2019年1月期ドラマ時評

昨日、新年会を兼ねて先輩と会って話したが、1月期のドラマは今のところあまり豊作ではないかもしれないという印象。『3年A組』『トレース』『刑事ゼロ』『人生が楽しくなる幸せの法則』『メゾン・ド・ポリス』『私のおじさん』『さすらい温泉』『デザイナー渋井直人の休日』あたりは、初回でもう特に言うこともないという感じ。
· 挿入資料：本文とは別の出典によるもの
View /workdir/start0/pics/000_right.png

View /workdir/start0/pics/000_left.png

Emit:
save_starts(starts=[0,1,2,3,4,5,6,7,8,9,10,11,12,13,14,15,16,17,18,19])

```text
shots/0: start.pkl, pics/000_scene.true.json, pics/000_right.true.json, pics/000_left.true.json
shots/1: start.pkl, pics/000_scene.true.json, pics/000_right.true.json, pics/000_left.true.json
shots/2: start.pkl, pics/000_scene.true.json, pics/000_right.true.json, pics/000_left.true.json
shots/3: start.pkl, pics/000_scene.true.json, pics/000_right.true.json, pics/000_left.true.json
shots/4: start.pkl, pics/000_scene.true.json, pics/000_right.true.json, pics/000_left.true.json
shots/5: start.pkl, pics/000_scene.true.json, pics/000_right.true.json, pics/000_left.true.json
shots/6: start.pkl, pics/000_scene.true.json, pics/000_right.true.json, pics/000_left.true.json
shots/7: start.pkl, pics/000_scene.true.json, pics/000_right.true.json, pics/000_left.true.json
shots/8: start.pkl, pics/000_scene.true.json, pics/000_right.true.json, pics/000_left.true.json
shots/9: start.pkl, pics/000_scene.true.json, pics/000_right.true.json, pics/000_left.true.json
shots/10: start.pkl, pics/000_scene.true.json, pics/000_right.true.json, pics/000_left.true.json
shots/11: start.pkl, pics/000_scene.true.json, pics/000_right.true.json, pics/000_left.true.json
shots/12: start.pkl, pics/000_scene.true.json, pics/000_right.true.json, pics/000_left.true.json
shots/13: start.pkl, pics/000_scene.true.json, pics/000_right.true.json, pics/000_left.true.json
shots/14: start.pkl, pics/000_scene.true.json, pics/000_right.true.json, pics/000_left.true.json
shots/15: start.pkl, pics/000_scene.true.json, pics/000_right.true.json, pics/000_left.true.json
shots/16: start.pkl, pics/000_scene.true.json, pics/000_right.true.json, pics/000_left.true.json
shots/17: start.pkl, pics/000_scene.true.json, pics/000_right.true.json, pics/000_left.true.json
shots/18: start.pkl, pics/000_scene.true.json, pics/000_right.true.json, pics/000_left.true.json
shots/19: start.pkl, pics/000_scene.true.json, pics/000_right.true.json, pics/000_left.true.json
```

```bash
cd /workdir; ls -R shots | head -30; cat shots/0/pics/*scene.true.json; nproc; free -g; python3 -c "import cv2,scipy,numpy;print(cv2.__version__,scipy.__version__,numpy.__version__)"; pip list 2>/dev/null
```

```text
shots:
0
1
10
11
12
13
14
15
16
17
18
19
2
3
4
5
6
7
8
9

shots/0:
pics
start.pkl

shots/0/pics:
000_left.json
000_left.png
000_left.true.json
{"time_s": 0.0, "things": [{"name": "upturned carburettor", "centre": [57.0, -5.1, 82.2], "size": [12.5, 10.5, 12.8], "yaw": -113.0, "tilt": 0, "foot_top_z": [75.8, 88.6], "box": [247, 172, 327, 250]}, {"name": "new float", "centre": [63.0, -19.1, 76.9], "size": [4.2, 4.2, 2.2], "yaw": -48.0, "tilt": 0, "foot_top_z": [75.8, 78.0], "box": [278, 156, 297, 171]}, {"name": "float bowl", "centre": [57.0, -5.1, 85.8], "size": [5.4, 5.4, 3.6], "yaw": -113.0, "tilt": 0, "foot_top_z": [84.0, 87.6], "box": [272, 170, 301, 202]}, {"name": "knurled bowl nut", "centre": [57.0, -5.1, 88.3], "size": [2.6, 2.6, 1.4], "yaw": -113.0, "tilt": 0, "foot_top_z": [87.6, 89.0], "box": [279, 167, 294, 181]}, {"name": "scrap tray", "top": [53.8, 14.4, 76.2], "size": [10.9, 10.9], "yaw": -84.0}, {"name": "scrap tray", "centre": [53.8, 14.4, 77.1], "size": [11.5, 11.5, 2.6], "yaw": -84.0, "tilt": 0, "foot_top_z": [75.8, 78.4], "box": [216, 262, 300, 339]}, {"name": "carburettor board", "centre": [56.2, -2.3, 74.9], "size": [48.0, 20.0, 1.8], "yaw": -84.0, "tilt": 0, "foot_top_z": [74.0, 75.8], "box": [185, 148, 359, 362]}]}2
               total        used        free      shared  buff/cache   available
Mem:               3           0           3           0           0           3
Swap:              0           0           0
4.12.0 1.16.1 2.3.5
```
今日までで初回放送済みで残すのは『ゆうべはお楽しみでしたね』『スキャンダル専門弁護士』『フルーツ宅配便』『グッドワイフ』『初めて恋をした日に読む話』『ハケン占い師アタル』『トクサツガガガ』かな。
これプラス今週始まるのもいくつかあるから十分なんだけど。

『ゆうべはお楽しみでしたね』

『ゆうべはお楽しみでしたね』は本田翼とオンラインゲームの親和性(ほんだのばいく)と深夜ドラマのゆるさ、『フルーツ宅配便』は風俗嬢の有象無象を不能の男性の目線から見守る視点で描く点と地方都市(Uターン)、『初めて恋をした日に読む話』はラブに寄り過ぎない(希望)落ちこぼれ塾講師とヤンキー高校生のバディーものの側面が光った。

『スキャンダル専門弁護士』


今のところ一番は『スキャンダル専門弁護士』かな。
初回見た時にラストがあまりにコテコテでいただけないなと思ったけど、2話ではストーリーに抑制が効いて本来このドラマの売りである撮影・演出・脚本などが際立っていた。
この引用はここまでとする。